Pada masa-masa sesudahnya berbagai
macam pengaruh masuk dalam kehidupan gereja. Pdt. H.A. van Dop, dosen
Liturgi dan Musik Gereja di STT Jakarta mencatat adanya pengaruh kuat
dari rasionalisme, individualisme, dan pietisme dalam kehidupan gereja
Belanda. Ditambah juga dengan liberalisme modern, fundamentalisme
(yang merupakan reaksi atas liberalisme itu), serta maraknya
evangelikalisme gaya Amerika, yang sangat kentara dalam lagu-lagu yang
digunakan.
Semua itu menjadikan “liturgi gereja
Protestan” semakin jauh dari akarnya. Lagipula, sifat devosional-personal
yang kuat sejak abad ke-18 (hingga sekarang), membuat masing-masing
denominasi dengan gampang menentukan sendiri liturgi yang mereka sukai—seringkali
tanpa pemahaman yang cukup tentang teologi dan sejarah liturgi itu
sendiri.
Namun demikian, van Dop dan Rasid
melihat, banyak gereja sejak 50 tahun belakangan ini mulai tertarik
pada urusan pembaruan liturgi. “Ini disebabkan oleh komunikasi
oikumenis yang mewarnai sejarah gereja sepanjang abad yang lalu,”
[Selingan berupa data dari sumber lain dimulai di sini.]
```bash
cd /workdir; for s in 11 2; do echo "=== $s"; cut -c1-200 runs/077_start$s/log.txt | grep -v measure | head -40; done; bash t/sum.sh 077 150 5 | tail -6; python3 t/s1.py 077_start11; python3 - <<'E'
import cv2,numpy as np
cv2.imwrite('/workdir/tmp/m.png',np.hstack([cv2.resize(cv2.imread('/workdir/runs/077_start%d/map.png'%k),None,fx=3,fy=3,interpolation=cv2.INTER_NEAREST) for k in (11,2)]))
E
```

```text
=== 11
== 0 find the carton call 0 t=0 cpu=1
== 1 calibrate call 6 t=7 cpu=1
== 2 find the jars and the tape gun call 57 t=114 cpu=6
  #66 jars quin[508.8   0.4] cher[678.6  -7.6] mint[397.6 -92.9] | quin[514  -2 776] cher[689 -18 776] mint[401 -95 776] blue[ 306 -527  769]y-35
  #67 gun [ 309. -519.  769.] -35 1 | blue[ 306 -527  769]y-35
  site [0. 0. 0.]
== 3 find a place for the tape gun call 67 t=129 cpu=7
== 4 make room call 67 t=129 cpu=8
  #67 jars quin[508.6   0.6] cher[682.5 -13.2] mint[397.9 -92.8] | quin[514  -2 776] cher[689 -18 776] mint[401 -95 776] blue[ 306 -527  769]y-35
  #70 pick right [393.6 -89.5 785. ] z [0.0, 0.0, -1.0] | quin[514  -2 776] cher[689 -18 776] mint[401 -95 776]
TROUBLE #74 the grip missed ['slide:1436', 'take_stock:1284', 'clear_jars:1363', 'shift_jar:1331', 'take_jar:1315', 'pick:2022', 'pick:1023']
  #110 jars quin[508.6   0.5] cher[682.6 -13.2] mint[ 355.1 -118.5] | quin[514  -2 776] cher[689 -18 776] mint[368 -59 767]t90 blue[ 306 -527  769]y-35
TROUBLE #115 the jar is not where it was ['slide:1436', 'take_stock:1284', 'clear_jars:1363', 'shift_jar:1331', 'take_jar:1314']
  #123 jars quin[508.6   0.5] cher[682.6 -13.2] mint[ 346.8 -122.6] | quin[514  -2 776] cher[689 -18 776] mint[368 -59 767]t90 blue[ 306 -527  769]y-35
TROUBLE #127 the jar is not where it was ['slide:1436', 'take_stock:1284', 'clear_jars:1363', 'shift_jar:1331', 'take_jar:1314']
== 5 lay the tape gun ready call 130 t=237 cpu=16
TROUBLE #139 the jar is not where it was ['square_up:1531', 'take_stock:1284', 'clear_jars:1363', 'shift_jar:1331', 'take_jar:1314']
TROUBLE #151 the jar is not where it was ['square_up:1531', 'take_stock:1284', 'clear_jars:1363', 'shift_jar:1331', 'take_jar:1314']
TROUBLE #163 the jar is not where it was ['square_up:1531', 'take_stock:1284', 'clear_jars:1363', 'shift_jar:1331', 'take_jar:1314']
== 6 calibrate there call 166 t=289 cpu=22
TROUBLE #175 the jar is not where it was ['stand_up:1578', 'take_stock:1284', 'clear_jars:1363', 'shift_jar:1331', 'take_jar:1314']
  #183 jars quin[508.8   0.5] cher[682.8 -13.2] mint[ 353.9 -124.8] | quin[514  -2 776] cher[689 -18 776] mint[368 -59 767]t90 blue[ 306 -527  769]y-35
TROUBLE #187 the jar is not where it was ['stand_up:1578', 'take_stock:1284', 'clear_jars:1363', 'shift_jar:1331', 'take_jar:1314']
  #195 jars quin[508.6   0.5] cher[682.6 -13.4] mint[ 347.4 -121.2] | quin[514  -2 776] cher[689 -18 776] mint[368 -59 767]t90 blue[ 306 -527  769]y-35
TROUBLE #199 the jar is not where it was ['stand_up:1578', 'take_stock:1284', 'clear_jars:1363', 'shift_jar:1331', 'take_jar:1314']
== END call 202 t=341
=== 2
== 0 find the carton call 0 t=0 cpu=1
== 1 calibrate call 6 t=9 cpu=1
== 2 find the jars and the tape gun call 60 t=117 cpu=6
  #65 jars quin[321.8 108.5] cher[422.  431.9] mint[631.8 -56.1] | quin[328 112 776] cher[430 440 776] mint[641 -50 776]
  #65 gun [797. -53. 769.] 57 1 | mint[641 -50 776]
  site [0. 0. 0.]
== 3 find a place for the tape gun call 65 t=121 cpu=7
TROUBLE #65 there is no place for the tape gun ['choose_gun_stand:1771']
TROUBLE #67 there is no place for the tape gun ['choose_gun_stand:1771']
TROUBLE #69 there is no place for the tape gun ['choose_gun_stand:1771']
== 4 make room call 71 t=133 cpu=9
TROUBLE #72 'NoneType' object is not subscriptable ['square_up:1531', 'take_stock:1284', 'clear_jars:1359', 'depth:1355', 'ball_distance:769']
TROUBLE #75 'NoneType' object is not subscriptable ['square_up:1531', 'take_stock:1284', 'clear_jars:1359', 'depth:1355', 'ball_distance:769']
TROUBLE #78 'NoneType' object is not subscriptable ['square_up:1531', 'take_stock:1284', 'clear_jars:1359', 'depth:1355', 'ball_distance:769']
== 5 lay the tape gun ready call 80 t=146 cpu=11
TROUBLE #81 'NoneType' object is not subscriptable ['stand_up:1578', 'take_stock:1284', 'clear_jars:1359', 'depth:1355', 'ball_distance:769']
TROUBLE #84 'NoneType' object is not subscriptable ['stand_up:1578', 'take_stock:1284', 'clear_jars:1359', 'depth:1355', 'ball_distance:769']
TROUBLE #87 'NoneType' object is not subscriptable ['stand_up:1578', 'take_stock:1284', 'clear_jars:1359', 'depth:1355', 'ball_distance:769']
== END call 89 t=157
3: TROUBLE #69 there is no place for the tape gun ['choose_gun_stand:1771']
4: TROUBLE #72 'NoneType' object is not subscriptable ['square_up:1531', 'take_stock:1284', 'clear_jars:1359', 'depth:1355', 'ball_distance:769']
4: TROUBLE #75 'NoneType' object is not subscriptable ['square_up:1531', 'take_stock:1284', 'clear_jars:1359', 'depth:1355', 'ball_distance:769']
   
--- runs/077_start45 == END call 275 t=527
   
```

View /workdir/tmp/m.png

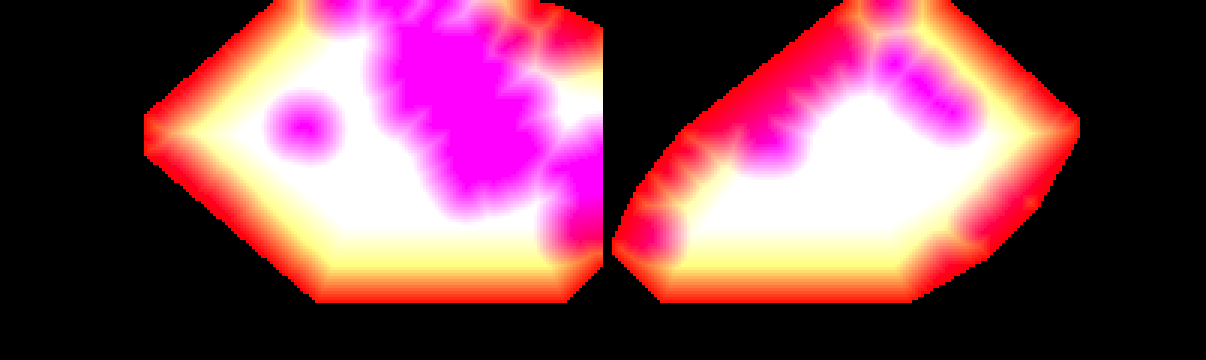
ujar van Dop. Maka, para tokoh-tokoh gereja yang berorientasi
oikumenis, mencari jalan untuk bersama umat menghayati spiritualitas
dan ibadah secara bersama-sama. Karena semangat itu jugalah, sejarah
liturgi digali kembali guna mencari unsur-unsur liturgi yang lebih
melibatkan peran umat. Selama ini diakui bahwa liturgi yang ada
kelewat pendeta sentris. “Makanya ibadah jadi terasa kering,” ujar
van Dop seraya memberikan contoh beberapa contoh seperti sirnanya
ibadah harian, peran anak-anak dan orang lain dalam liturgi sudah
semakin ditingalkan, sepinya ibadah perjamuan, serta kuatnya pengaruh
sekularisasi dalam ibadah.
Pendek kata, di kalangan gereja-gereja
oikumenis (dan juga di kalangan gereja Katholik), tengah terjadi upaya
mendekatkan kembali (konvergensi)bentuk dan suasana ibadah yang ada.
Mau kembali ke akar. Salah satunya adalah apa yang dilakukan oleh Tim
Liturgi GKI dengan konsep liturgi GKI yang (rencananya) akan
diberlakukan di seluruh Sinode Wilayah.